Histoire de Ganesha - 4. La bataille du seuil
Trop loin, tu es allée trop loin, Parvatî. Ainsi songeait Shiva en appelant à lui la troupe de ses gana. Grotesques, terribles, hurlants et bégayants se rassemblaient les terribles assistants du destructeur des mondes. Hurlants, terribles, bégayants et grotesques, ils se mirent en route, dirigés par Nandi, vers les portes du palais de Parvatî. Mais le jeune homme, brillant devant leur multitude sombre se contente de sourire, fait tourner son bâton au-dessus de sa tête et se lance dans la mêlée. Têtes défoncés, membres rompus, corps brisés, nul n’en réchappe, les gana sont en déroute, et Shiva, déconfit, n’a d’autre ressource que d’en appeler aux autres dieux. Brahmâ tente la conciliation, déguisé en saint homme, mais subit le même traitement – outre qu’il y perd quelques poils de barbe. Indra, Kartikkeya et leurs armées sont pareillement défaits. C’est que Ganesha n’est plus seul : Parvatî, que l’on a tenu au courant des assauts sur son fils, a créé de sa fureur ses deux plus grands avatars : Kalî et Durgâ – les crée ou les recrée : ce ne sont jamais que les formes terrifiantes de sa colère – de femme, de mère, de reine, de déesse : non, il n’est pas d’autre colère que celle de Parvatî.

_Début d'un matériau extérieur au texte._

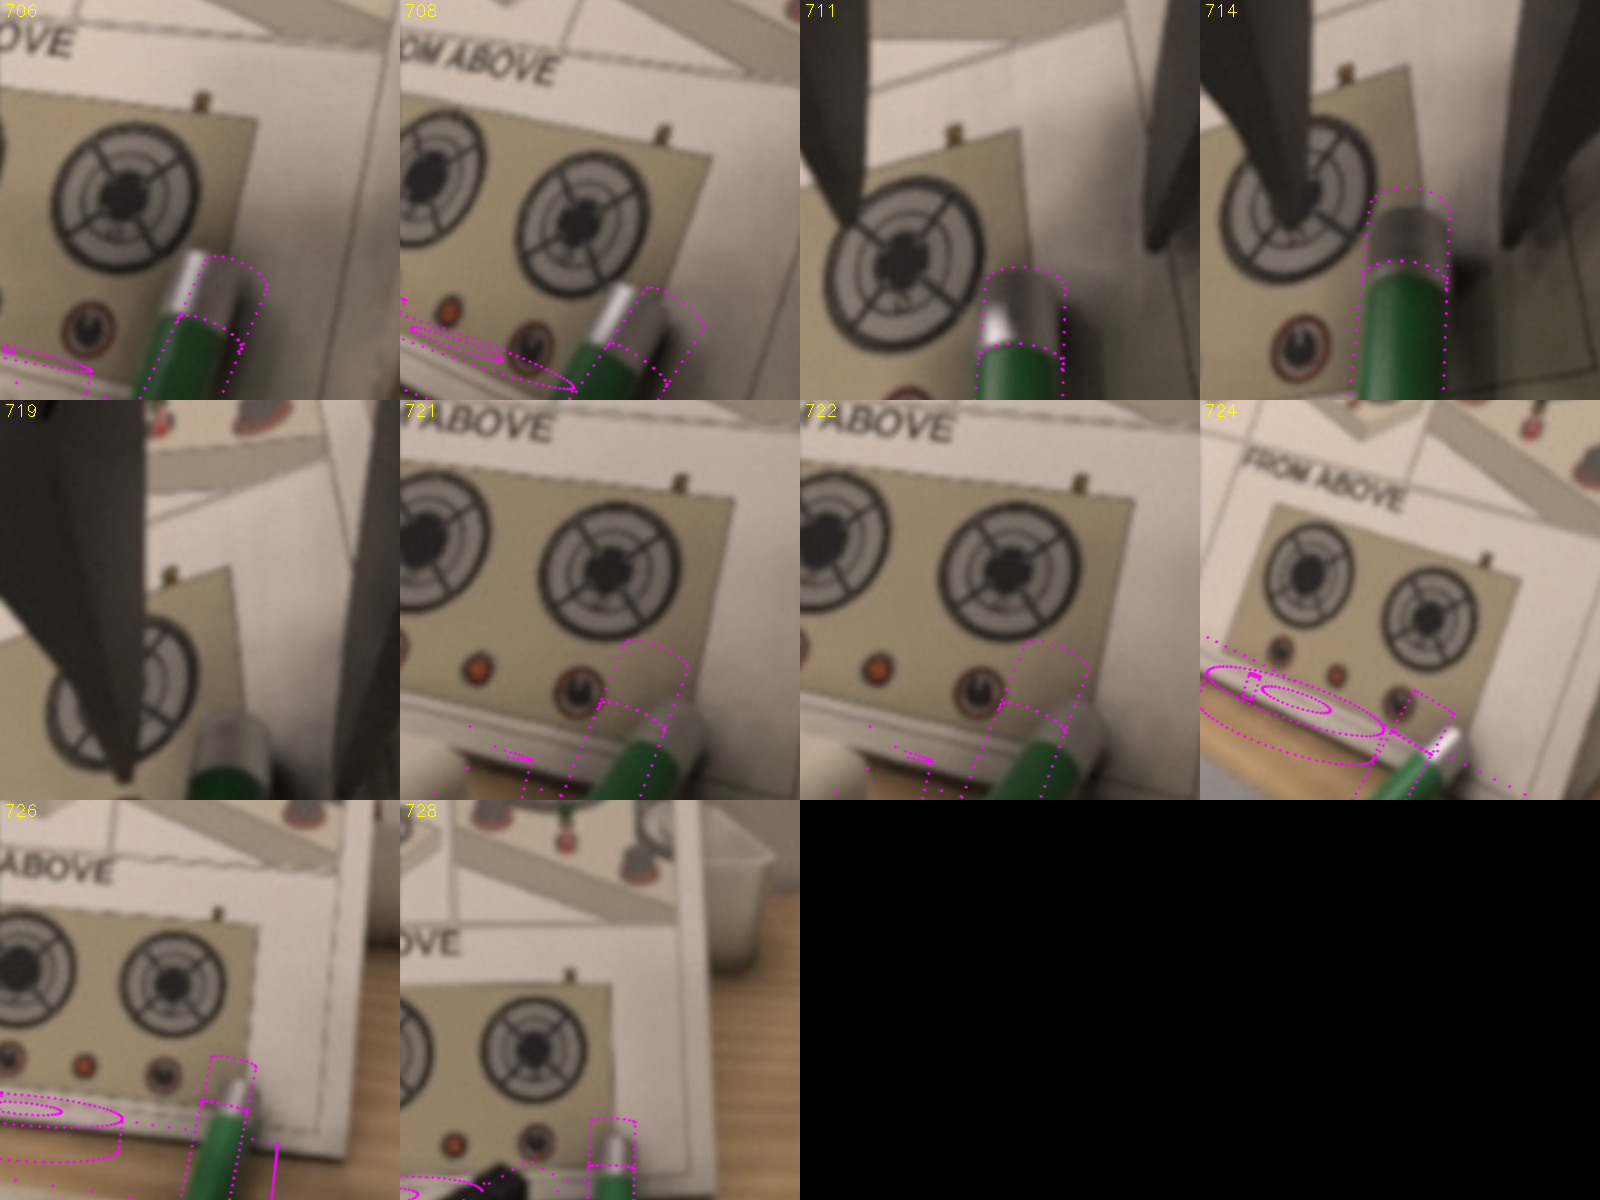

Ainsi, tandis que les deux déesses contiennent le gros des armées, Ganesha peut-il continuer à affronter la puissance des dieux lancés contre lui. Le voyant invincible, Vishnu suggère la traîtrise. Et c’est de derrière que Shiva parvient à lui couper la tête alors que Vishnu retient son attention en un combat passionné, où même le redoutable disque solaire qu’il sait manier avec tant d’efficace contre les
asura ne le protège qu’à peine. Un coup de trident envoie bouler le chef de l’enfant à l’autre bout du monde, terrible à mesure de la crainte du dieu que sa force n’y suffît pas.